James A. C. Brown
James A. C. Brown | |
|---|---|
| Born | 1911 |
| Died | 1965 (aged 53–54) |
| Alma mater | University of Edinburgh |
| Scientific career | |
| Fields | Psychiatry |
James Alexander Campbell Brown (1911–1965) was a psychiatrist who was born in Edinburgh, Scotland.[1]
Career
Brown took a degree in medicine at the University of Edinburgh. Later, he traveled to mainland Europe where he studied in many countries.
During the Second World War, Brown was a specialist in psychiatry in the Middle East. He practiced psychiatry in the army, but also gained experience in mental hospitals, prisons and selection boards. Later, he became interested in the normal individual's adjustment to society. Brown joined a large industrial concern after the war, where he worked for seven years.

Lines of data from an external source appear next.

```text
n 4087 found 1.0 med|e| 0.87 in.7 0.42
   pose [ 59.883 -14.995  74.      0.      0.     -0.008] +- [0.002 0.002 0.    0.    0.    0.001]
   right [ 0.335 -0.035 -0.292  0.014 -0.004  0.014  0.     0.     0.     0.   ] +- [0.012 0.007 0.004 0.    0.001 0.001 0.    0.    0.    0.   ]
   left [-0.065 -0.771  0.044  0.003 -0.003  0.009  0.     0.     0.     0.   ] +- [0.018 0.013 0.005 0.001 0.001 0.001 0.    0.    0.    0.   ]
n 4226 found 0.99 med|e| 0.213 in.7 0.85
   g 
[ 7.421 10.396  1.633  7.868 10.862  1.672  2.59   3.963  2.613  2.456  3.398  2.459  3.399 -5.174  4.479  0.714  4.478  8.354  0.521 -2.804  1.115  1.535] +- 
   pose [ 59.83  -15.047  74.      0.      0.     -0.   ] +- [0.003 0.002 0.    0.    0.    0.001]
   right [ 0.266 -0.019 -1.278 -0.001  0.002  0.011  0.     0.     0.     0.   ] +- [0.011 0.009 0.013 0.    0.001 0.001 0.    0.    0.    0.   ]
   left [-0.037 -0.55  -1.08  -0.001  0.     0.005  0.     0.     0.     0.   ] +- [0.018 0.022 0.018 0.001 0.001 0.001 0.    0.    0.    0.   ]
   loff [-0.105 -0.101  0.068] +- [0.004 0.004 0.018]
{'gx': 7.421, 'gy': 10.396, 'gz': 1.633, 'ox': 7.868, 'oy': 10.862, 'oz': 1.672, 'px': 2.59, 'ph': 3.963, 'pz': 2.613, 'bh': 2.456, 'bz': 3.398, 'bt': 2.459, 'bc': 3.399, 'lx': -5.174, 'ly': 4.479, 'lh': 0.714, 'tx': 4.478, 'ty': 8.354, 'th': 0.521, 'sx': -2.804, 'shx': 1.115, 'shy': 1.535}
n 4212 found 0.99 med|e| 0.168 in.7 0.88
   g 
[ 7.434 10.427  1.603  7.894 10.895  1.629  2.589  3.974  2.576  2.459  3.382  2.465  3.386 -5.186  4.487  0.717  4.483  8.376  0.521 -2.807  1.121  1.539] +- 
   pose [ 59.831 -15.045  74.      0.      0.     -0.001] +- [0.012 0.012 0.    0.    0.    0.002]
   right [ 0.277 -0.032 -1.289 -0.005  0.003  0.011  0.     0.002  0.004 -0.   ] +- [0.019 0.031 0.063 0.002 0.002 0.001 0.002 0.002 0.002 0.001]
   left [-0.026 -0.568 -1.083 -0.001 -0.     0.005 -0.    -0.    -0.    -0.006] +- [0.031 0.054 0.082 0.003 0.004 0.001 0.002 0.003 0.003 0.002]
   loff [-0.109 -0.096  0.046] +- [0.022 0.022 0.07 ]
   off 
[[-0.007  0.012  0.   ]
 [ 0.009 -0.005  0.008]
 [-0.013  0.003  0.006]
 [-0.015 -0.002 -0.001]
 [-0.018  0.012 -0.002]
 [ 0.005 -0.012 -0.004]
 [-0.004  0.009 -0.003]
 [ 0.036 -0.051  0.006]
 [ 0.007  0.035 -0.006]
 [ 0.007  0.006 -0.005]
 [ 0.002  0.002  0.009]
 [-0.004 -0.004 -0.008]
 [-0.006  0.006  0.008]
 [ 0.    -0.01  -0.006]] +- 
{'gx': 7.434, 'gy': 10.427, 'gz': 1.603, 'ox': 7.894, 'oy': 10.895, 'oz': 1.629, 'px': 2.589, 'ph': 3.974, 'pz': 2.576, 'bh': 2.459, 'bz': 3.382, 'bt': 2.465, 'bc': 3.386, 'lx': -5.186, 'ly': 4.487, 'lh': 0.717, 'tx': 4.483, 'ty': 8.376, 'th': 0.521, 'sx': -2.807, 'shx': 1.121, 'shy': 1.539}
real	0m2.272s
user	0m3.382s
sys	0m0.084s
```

Even though Brown was educated in a school of thought which considered mental illness mainly as an individual and biological problem, he later regarded it basically as a social one. He took the view that the mental conflicts of the neurotic are in large part induced by the sick society in which he or she lives. Thus, Brown argued that the efficiency of industry cannot be weighed solely in terms of the amount goods it produces or its financial profits, but also by considering the cost of human health and happiness the goods were produced. He expressed this view in his work The Social Psychology of Industry (1954).
Works
- The Social Psychology of Industry. Pelican Books, Vol.296. Penguin Books, Harmondsworth (Middlesex) 1954. https://doi.org/10.1037/14347-000
- Techniques of Persuasion. From propaganda to brainwashing. Pelican Books, Vol.604. Penguin Books, Harmondsworth (Middlesex) 1963. p.325
- The Distressed Mind. The thinker's library, Vol.115. Watts & Co., London 1946. p.154
- The Evolution of Society. The thinker's library, Vol.122. Watts & Co., London 1947. p.184
- Freud and the Post-Freudians. Pelican Books. Penguin Books, Harmondsworth (Middlesex) 1961.
References
- ^ "James Alexander Campbell Brown". University of Edinburgh Journal. 22: 168. 1966. Retrieved 26 November 2020.